Ma è possibile usare l’IA per alleviare la solitudine? Per aiutarci a ricordare le persone che ci hanno lasciato? Per elaborare un lutto e ricominciare a vivere?

La pièce immagina un futuro (intorno al 2050) in cui clonare i defunti è diventato normale. Ed è facile intuire le sorti della famiglia di Marjorie, i cui membri muoiono uno dopo l’altro, puntualmente rimpiazzati da copie digitali. Il finale tratteggia un mondo dominato da automi privi di emozioni, ma esperti di storie e debolezze umane. Il tema, molto attuale, della sostituzione degli umani mediante robot lascia così il posto al tema, fantascientifico, del contagio: come se i personaggi, anziché morire, si fossero lentamente trasformati in automi, fantasmi a cui la tecnica è riuscita finalmente a dare un corpo.

Francesco Sferrazza Papa, Ivana Monti ed Elena Lietti © Noemi Ardesi

Nell’ultima scena vediamo quindi solo i prime, intenti a rievocare per l’ennesima volta le stesse storie di famiglia, scoprendo ancora dettagli preziosi, lacune da colmare. Si sono imposti gradualmente, parassitando il bisogno dei vivi di ricordare i morti, la fatica di congedarsi da loro, di ricucire un dialogo strappato dalla vita. E adesso tengono la scena come zombi lieti e compiacenti, che al posto delle carni in putrescenza ostentano sorrisi modellati ad arte.
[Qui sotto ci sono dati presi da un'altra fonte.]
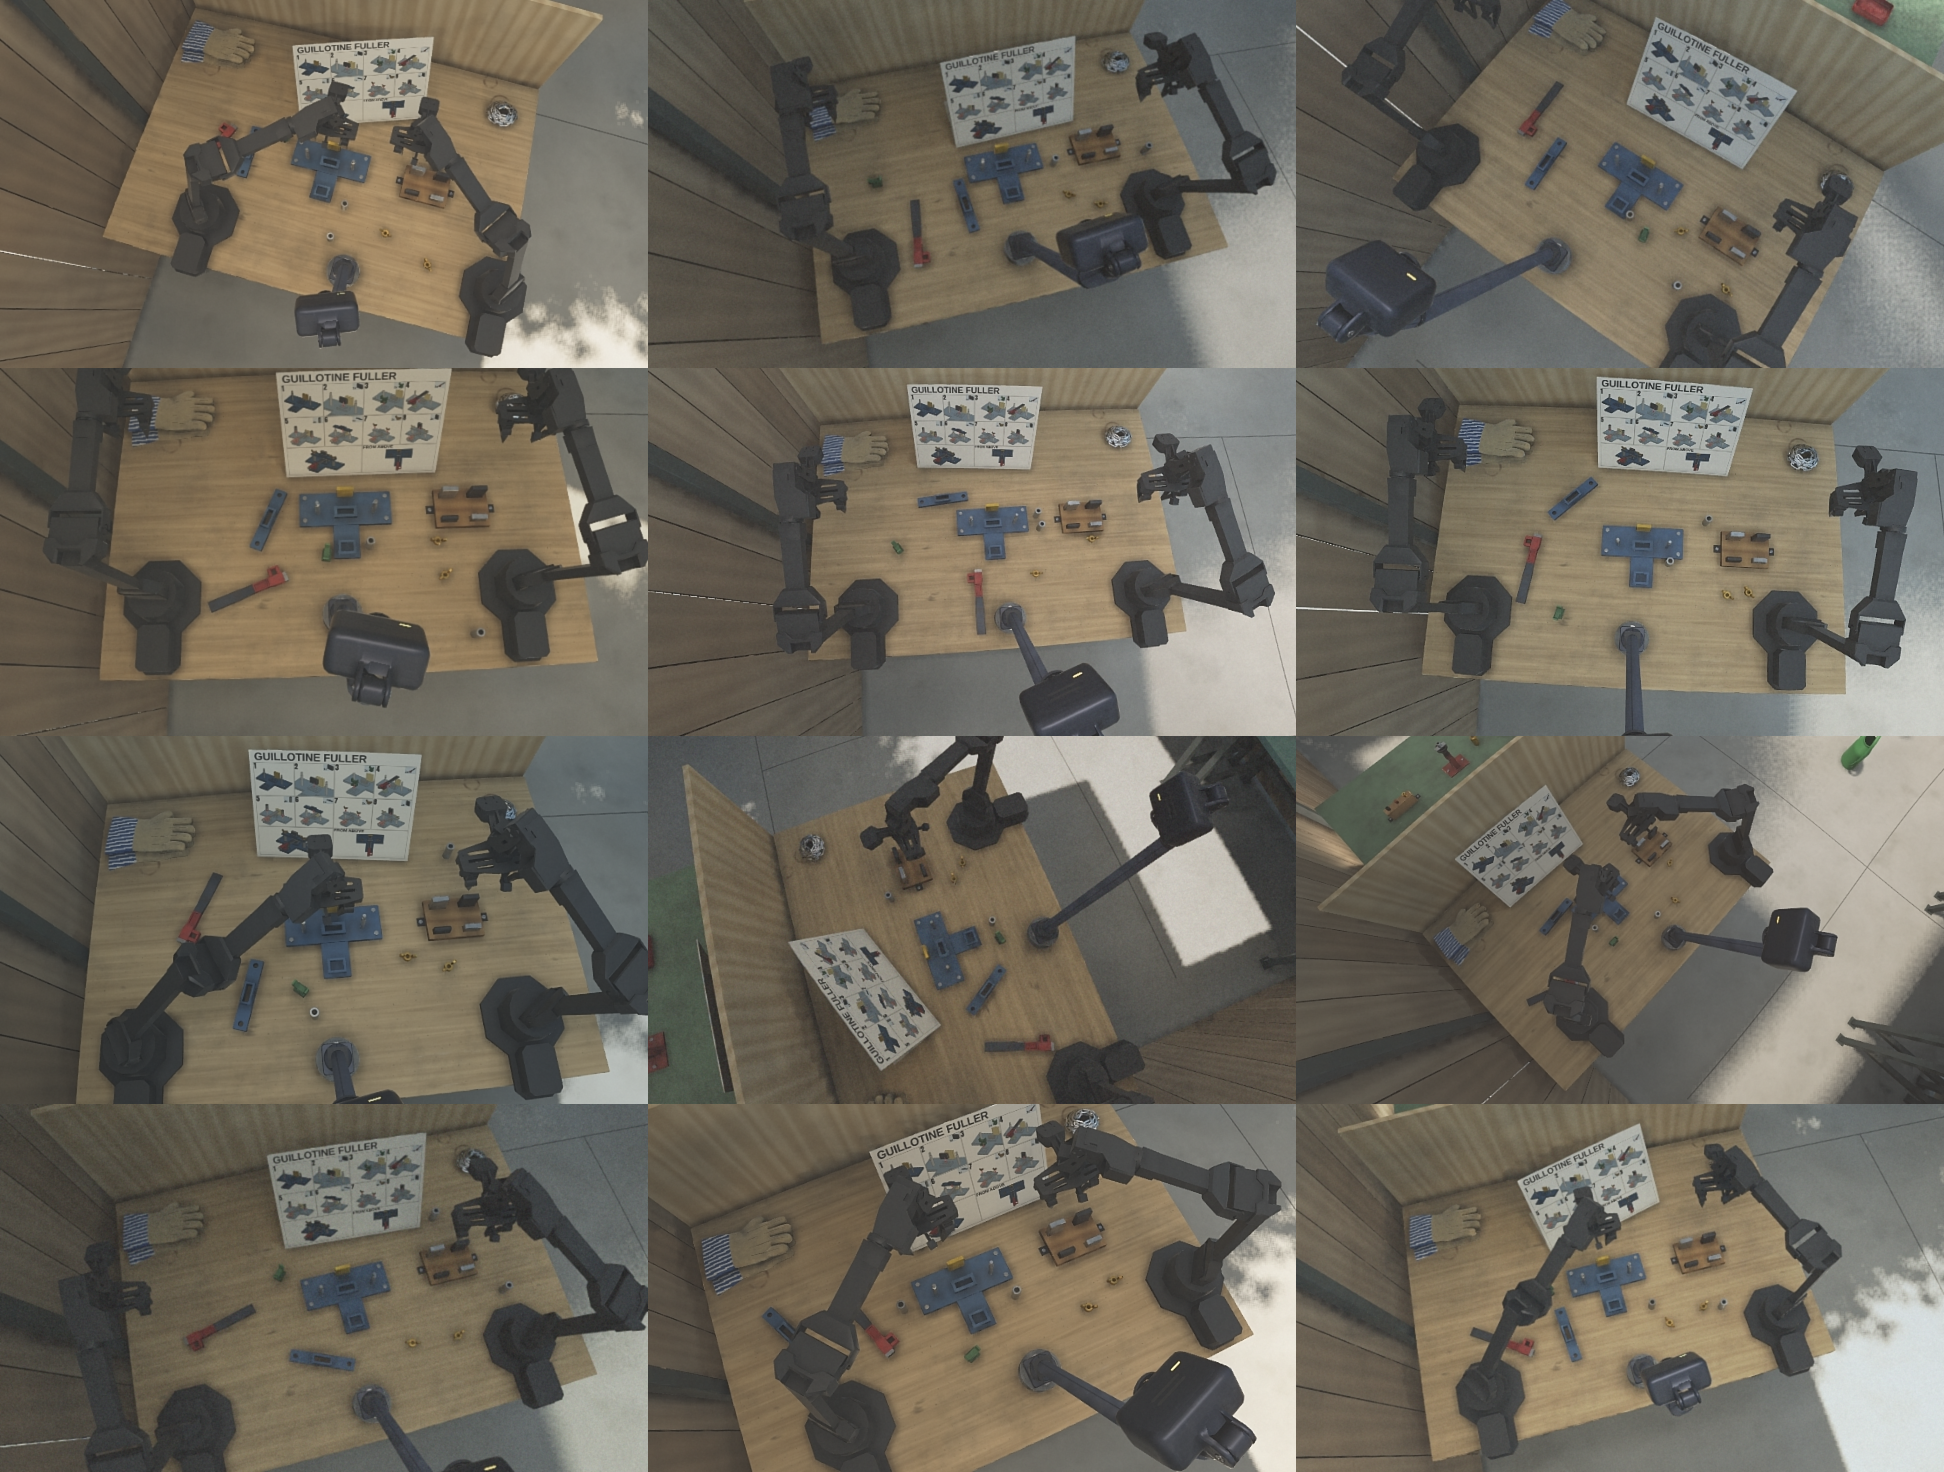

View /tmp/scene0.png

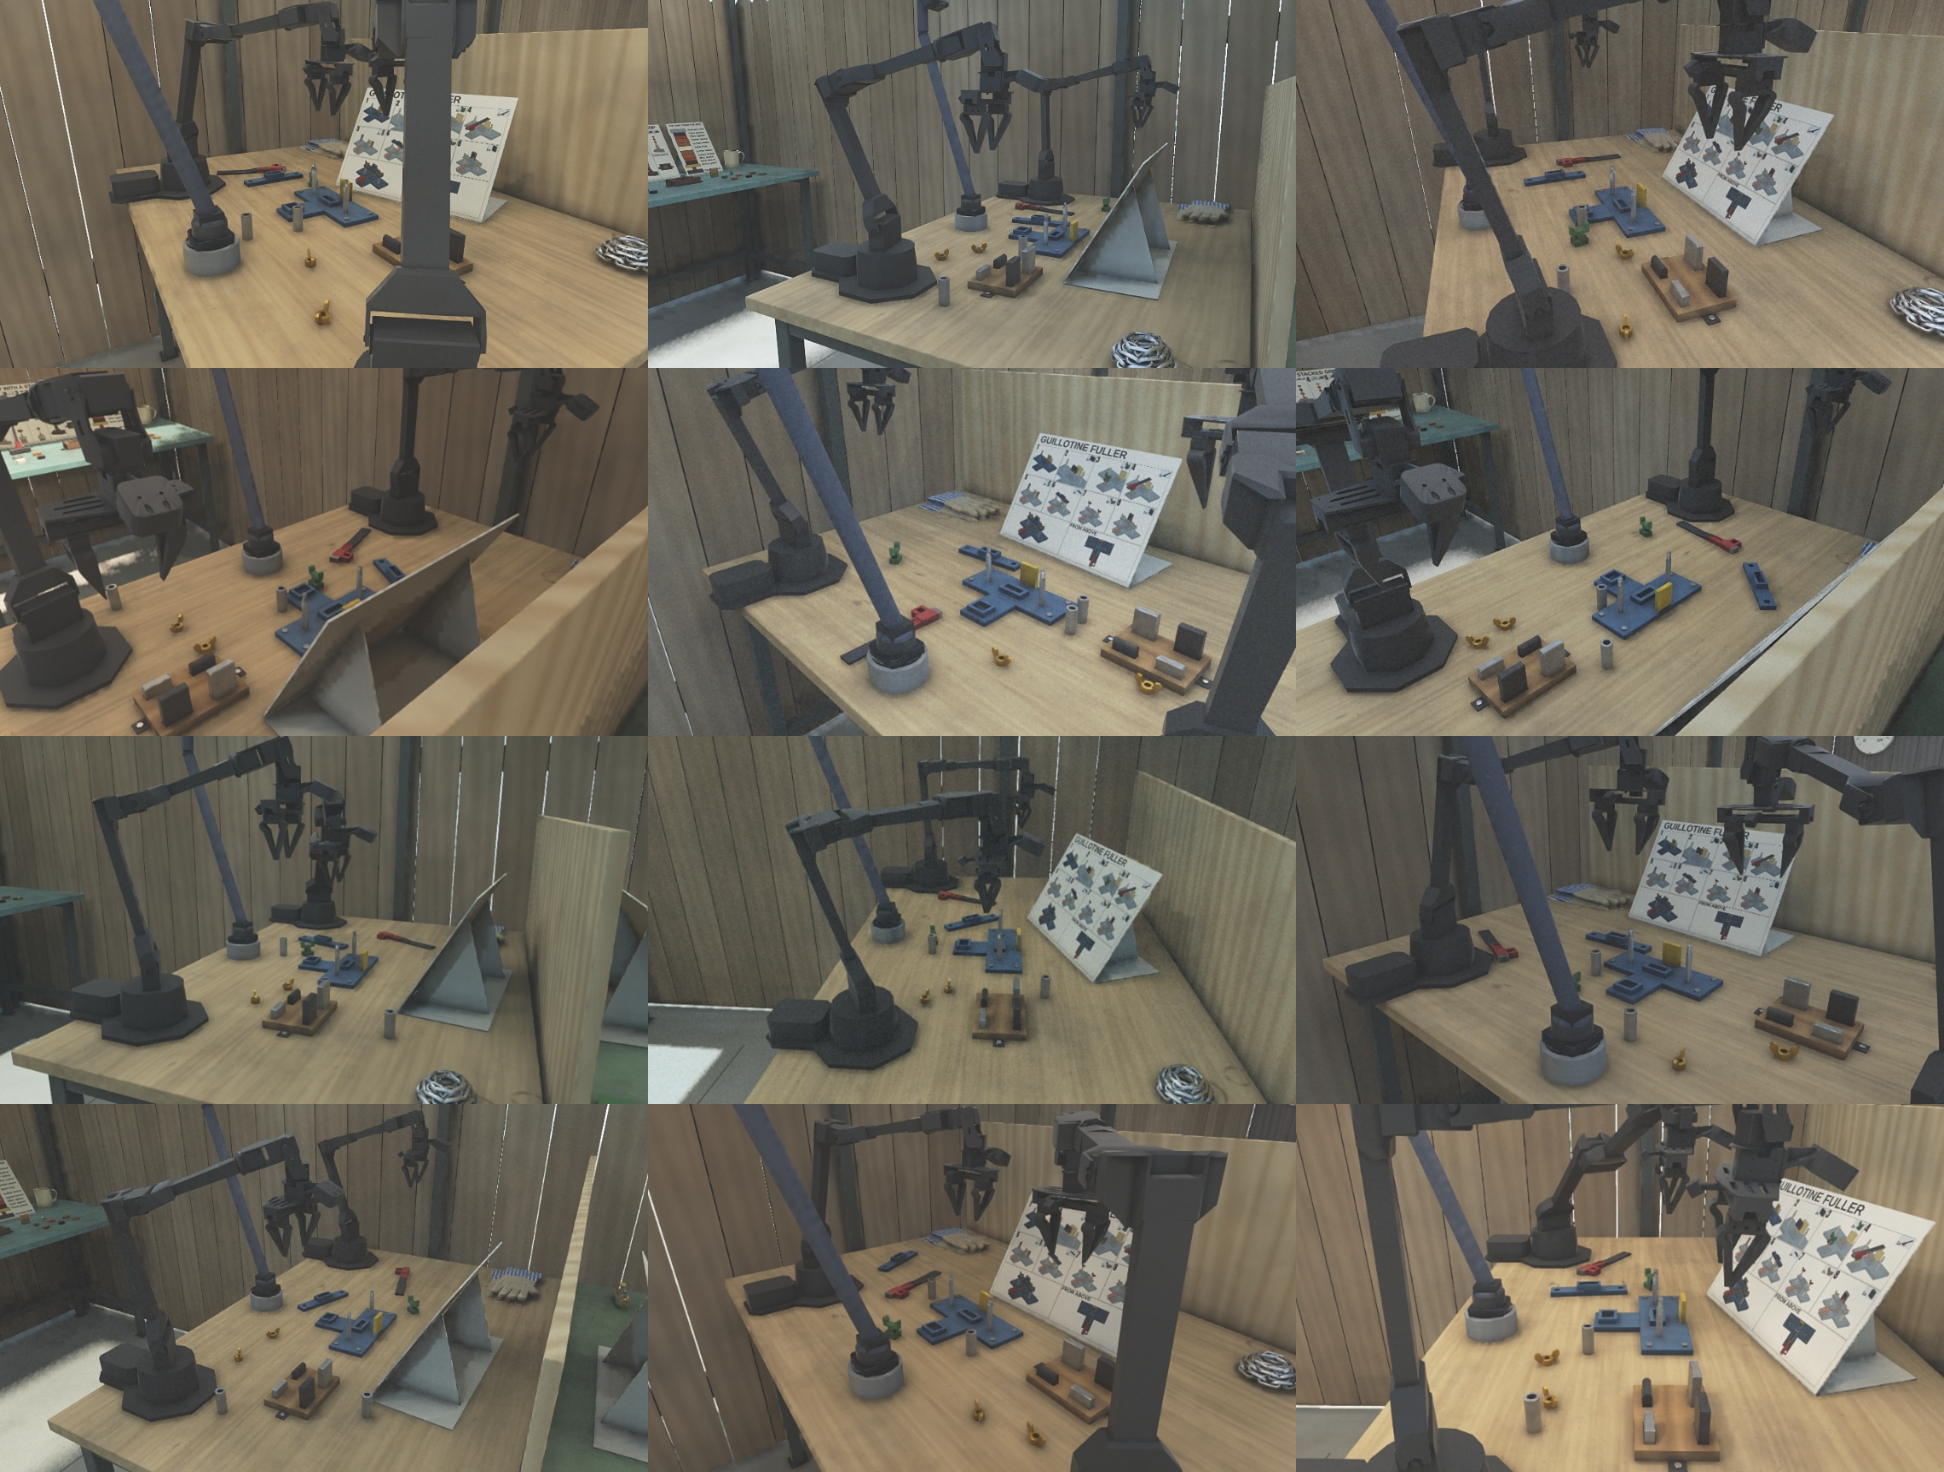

Ma il testo di Harrison non si perde nella critica moralistica delle illusioni alla base di questi prodotti di consumo (per ora fantascientifici). L’autore sembra troppo curioso di indagare i possibili effetti dell’interazione fra uomo e robot, quando quest’ultimo è chiamato a impersonare il caro estinto.

Ecco, per inciso, cosa il teatro può dare alla ricerca etica sull’Intelligenza Artificiale. Pochi strumenti sembrano infatti capaci, come il teatro, di combinare in modo così diretto e coinvolgente la classica interazione uomo-macchina con l’eterno colloquio fra viventi e defunti o, in questo caso, fra sopravviventi e fantasmi reincarnati. La rassegna si conclude mercoledì 20 novembre con la proiezione di Metropolis di Fritz Lang, con live elettronico di Luca Maria Baldini e violino di Eloisa Manera.